Whilst it’s very simple to run basic calculations on a vector or matrix of data, more sophisticated code is required for data.frames or when you want to perform complex functions on individual pieces of data.

The for loop is a basic programming concept that runs a series of commands through each loop, with one variable changing each time, which may or may not be used in the loop’s code. For instance we could loop through the numbers 1 to 10 if we wanted to perform an action 10 times, or if we wanted to use the numbers 1 to 10 each in the same calculation.

# A basic for loop
for(i in 1:10){
    cat("Loop!")
}

# A loop involving the loop variable
for(i in 1:10){
    cat(paste("Loop",i,"!"))
}

These are simple examples and don’t capture the results of the loop. If we want to store our results, we have to declare a variable ahead of time to put them into.
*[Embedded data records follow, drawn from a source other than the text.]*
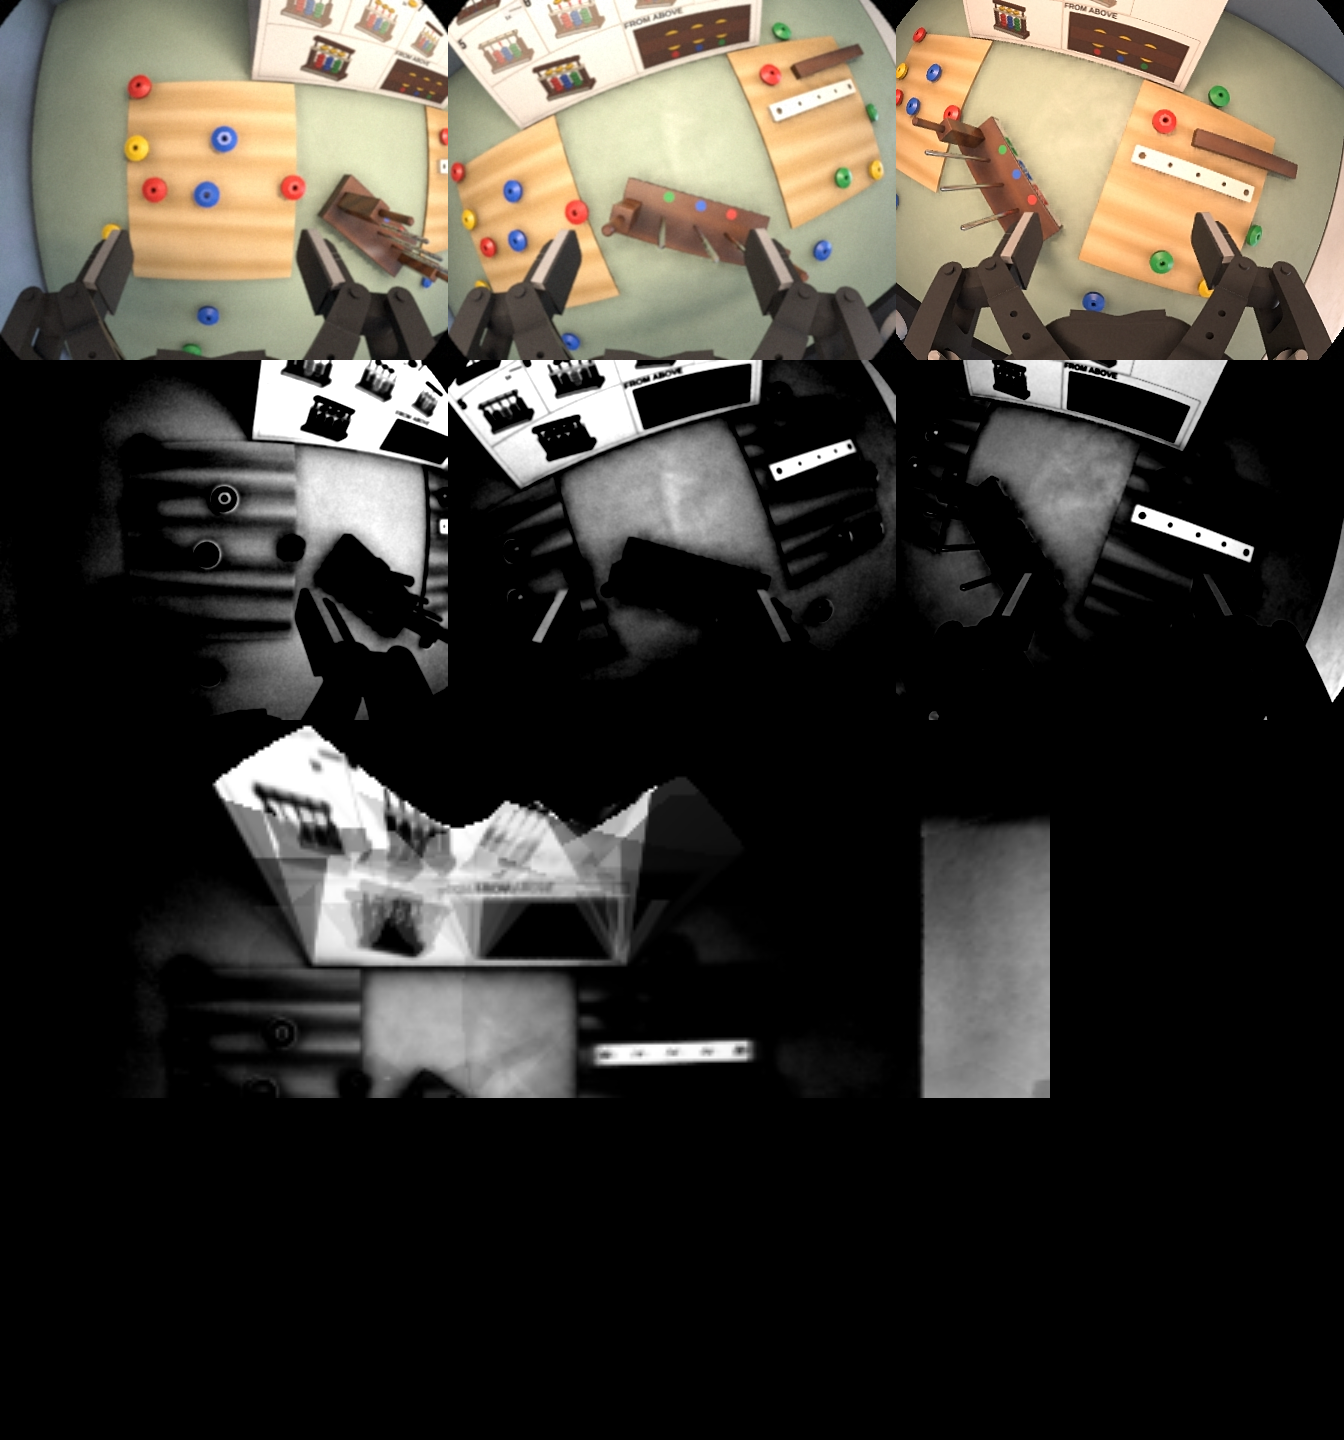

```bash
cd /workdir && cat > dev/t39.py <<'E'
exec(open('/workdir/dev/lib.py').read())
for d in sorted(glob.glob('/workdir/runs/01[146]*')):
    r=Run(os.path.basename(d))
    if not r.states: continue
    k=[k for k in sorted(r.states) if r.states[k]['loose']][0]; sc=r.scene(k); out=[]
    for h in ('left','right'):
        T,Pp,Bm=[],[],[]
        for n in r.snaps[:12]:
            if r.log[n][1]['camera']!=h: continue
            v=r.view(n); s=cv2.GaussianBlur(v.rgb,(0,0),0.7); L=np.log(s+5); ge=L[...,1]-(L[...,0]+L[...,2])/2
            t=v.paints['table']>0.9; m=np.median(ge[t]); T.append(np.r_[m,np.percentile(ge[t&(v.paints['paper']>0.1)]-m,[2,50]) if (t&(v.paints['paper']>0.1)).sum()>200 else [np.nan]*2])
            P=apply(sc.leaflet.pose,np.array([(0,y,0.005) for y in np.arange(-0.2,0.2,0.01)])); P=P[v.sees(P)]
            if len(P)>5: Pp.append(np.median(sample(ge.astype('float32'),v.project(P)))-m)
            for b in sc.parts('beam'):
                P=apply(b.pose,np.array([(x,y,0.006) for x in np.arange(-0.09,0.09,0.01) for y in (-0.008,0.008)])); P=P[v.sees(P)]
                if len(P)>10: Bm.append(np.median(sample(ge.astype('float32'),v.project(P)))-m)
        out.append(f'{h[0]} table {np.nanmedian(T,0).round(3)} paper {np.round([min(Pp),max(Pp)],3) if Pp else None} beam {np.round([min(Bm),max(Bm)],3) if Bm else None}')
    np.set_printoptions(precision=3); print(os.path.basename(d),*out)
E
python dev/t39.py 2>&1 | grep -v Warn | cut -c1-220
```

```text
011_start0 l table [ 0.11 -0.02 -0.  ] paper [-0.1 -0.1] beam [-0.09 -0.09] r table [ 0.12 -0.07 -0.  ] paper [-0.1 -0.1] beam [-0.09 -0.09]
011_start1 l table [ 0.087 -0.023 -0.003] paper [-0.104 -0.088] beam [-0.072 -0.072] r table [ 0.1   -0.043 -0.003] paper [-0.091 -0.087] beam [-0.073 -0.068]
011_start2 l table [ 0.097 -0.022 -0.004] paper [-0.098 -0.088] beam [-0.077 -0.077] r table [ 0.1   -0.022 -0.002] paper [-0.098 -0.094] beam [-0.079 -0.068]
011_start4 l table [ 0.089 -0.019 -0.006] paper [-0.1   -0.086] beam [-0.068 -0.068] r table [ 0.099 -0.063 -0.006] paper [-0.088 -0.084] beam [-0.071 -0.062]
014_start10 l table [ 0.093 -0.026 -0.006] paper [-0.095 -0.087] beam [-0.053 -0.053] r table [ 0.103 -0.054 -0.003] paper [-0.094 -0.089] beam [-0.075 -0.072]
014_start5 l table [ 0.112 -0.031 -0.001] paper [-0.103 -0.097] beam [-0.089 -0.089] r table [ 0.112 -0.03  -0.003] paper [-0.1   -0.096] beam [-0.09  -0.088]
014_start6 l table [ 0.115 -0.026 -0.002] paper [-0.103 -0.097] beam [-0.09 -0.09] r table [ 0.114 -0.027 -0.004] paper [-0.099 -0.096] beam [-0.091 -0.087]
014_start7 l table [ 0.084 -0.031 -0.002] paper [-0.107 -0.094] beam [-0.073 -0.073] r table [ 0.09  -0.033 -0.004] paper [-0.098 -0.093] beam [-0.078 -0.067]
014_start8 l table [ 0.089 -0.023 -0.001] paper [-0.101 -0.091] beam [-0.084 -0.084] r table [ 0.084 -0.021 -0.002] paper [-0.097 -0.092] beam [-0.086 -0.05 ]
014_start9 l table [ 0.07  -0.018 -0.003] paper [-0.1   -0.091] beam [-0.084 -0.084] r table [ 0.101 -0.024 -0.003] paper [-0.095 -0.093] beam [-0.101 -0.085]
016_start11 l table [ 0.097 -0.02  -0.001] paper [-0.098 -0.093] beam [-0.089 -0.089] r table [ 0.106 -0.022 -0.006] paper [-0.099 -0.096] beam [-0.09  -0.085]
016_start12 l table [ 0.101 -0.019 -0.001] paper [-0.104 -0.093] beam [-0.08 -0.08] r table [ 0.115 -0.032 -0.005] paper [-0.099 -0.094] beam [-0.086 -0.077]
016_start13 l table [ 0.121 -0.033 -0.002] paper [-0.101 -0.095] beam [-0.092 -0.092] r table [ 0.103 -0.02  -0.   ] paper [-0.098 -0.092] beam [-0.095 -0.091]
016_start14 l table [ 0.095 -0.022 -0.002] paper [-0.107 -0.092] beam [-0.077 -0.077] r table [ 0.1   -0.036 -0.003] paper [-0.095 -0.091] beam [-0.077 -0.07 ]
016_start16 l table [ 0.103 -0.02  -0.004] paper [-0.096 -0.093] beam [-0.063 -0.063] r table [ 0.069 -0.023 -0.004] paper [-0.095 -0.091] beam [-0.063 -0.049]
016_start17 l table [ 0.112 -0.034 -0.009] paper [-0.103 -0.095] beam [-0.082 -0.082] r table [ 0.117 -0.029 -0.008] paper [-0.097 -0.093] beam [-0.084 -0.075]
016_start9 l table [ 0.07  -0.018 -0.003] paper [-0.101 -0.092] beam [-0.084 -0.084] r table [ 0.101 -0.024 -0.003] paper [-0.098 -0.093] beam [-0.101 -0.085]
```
# A loop that gets results
data(EuStockMarkets)
plot(EuStockMarkets[,1])
movingAverage <- vector()
for(i in 1:length(EuStockMarkets[,1])){
    movingAverage[i] <- mean(EuStockMarkets[i:(i+29),1])
}
plot(movingAverage)

Note that an error was produced because when we reach the end of the time series, the data points we ask for don’t exist – we could adjust our loop to account for this by reducing the number of times we go through the loop so that we don’t reach past the end of the data.

Also, rather than refer to the pieces of data directly, we are using i to keep track of the index of the data we want to work with. This allows us to refer to data by its index, and therefore slice a moving section of data. In other circumstances, you can of course refer to items by their names.

Exercises

  • Write a for loop that prints out a countdown from 10 to 1.

  • Using the EuStockMarkets data, make a plot of the FTSE data. Note that this data is not a data.frame but a time.series - you can find out more with ?ts.

  • Using a for loop, calculate a moving average and make a corresponding vector of time points with the centres of each average.

  • Add the moving average to the plot using the lines function.